En este movimiento de desconfianza influirían, además, las acusaciones de “trampa de la deuda” que se vinculan normalmente a las inversiones chinas en macro-infraestructuras. No en vano, tales temores, hasta ahora limitados a lo ocurrido en países lejanos como Sri Lanka (donde China se hizo con el control del puerto de Hambantota ante el impago de la descomunal deuda), han llegado ya a la misma periferia de Europa, pues este mismo mes de abril Montenegro ha declarado su incapacidad para devolver un préstamo chino de 1.000 millones de euros para la construcción de una autopista, asunto que se ha convertido en una “patata caliente” para el Ejecutivo comunitario, que rechaza hacerse cargo de la deuda. 

En otro plano, finalmente, a las razones estrictamente económicas y de seguridad se sumaría otro componente clave: el conflicto de valores. El empeoramiento de las relaciones con China ha coincidido con las reservas (cuando no condenas directas) que la mayoría de países europeos han planteado sobre la situación de la democracia y los derechos humanos en China. Nos encontramos en un momento crítico en el que la UE y sus diferentes Estados miembros han de decidir si desean hacer negocios a cualquier precio con China o si, invocando los valores europeos de los que presume, el club comunitario decide fijar de un modo firme y contundente las reglas del juego para mantener relaciones comerciales. Como indica la analista Iulia Monica Oehler-Șincai en un reciente informe para la European Think-tank Network on China (ETNC) (coordinado por el Real Instituto Elcano), existe efectivamente un choque de valores, pues “la calidad de gobernanza se entiende de forma diferente en China (donde el rendimiento económico y la prosperidad social son sus máximas prioridades) y en la UE (donde se da la misma importancia al rendimiento económico, la prosperidad social y a los valores políticos (principalmente la democracia, los derechos humanos y el estado de Derecho))”. Es más, la autora indica que el éxito económico de China no se percibe automáticamente como un activo en Europa, sino que puede interpretarse como un instrumento de “poder blando” e incluso como una amenaza. 

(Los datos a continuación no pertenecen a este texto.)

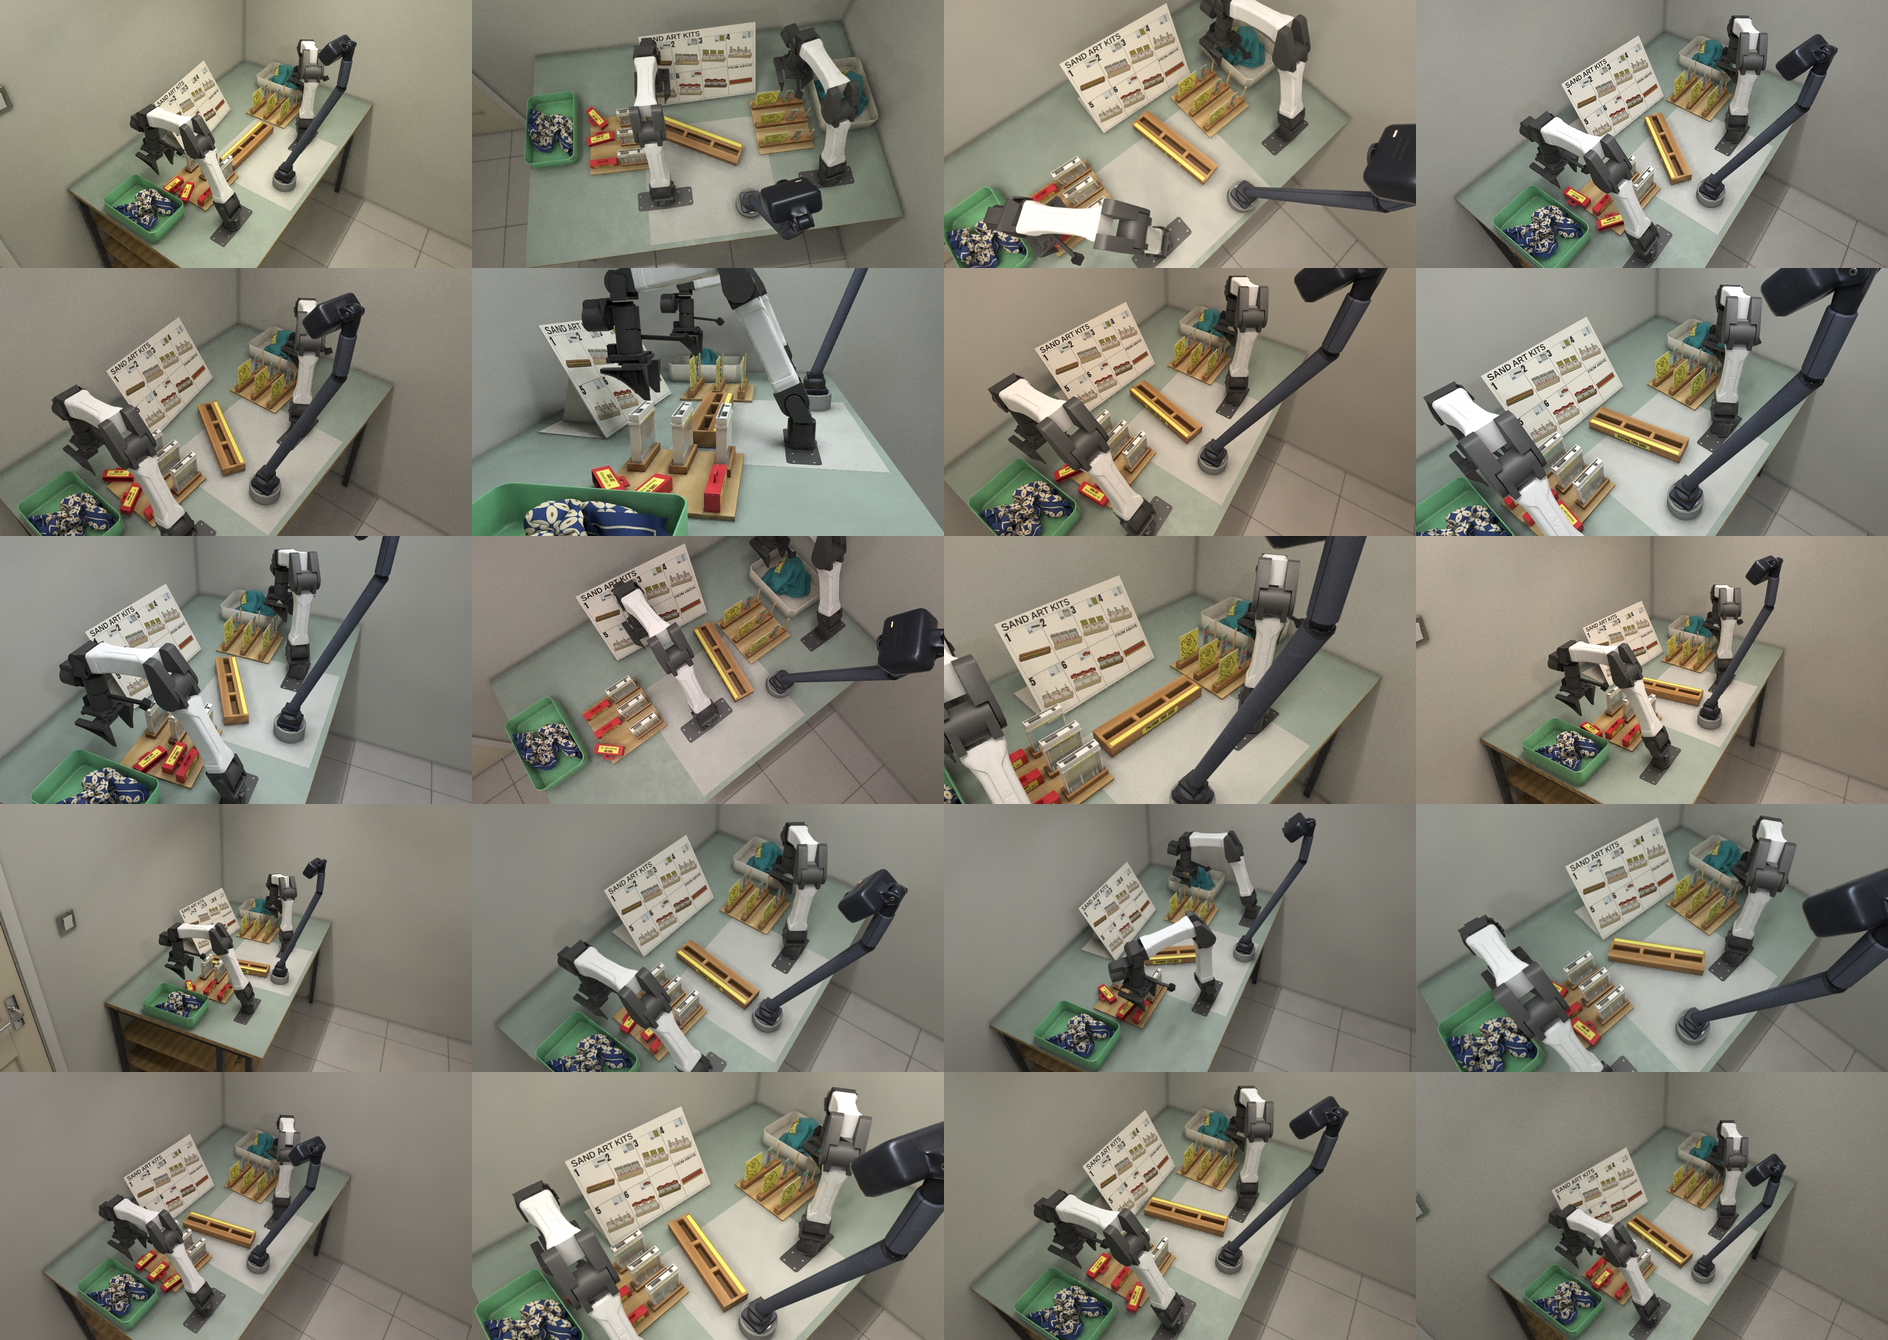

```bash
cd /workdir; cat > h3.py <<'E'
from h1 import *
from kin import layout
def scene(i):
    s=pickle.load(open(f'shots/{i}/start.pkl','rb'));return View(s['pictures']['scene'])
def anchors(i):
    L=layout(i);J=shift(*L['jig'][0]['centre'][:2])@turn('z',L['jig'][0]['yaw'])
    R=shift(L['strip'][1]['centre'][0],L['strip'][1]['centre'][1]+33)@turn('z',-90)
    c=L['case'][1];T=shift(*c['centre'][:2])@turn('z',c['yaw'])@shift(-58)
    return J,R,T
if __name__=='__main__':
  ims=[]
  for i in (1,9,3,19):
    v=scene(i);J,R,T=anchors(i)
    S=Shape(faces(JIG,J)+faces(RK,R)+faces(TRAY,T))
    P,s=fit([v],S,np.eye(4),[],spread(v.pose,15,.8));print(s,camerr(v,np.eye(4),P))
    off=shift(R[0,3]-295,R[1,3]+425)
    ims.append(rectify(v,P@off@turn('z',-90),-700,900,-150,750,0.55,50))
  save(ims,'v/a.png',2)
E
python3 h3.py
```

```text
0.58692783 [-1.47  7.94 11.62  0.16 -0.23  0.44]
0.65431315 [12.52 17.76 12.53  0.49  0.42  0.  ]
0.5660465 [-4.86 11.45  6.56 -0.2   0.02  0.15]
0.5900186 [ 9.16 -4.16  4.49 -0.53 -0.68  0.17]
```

Aunque pueda decirse que lo hace ligeramente empujada por Washington, lo cierto es que Bucarest ya ha dejado claro qué camino desea seguir con China. El hecho de que en el 70º aniversario del inicio de relaciones diplomáticas ningún ministro rumano visitara China, pone de manifiesto la escasa prioridad que los actuales Gobiernos rumanos pretenden dar a los vínculos entre ambos países. Y aunque resulta improbable que Rumanía asuma una actitud abiertamente hostil hacia Pekín, parece que la línea de actuación es clara: mantener relaciones económicas y comerciales con China, pero no profundizar en la cooperación con un Estado que no comparte sus mismos principios si ello pone en riesgo la relación con EE.UU. 

China se encuentra pues, ante el reto de convencer a sus socios del Este continental de que es capaz de comportarse conforme a los valores europeos, además de ofrecer una alternativa de seguridad compatible con la que brinda Washington. Tarea ciertamente complicada la que le espera a Pekín, si pretende alterar las prioridades de Rumanía: EE.UU., OTAN y UE.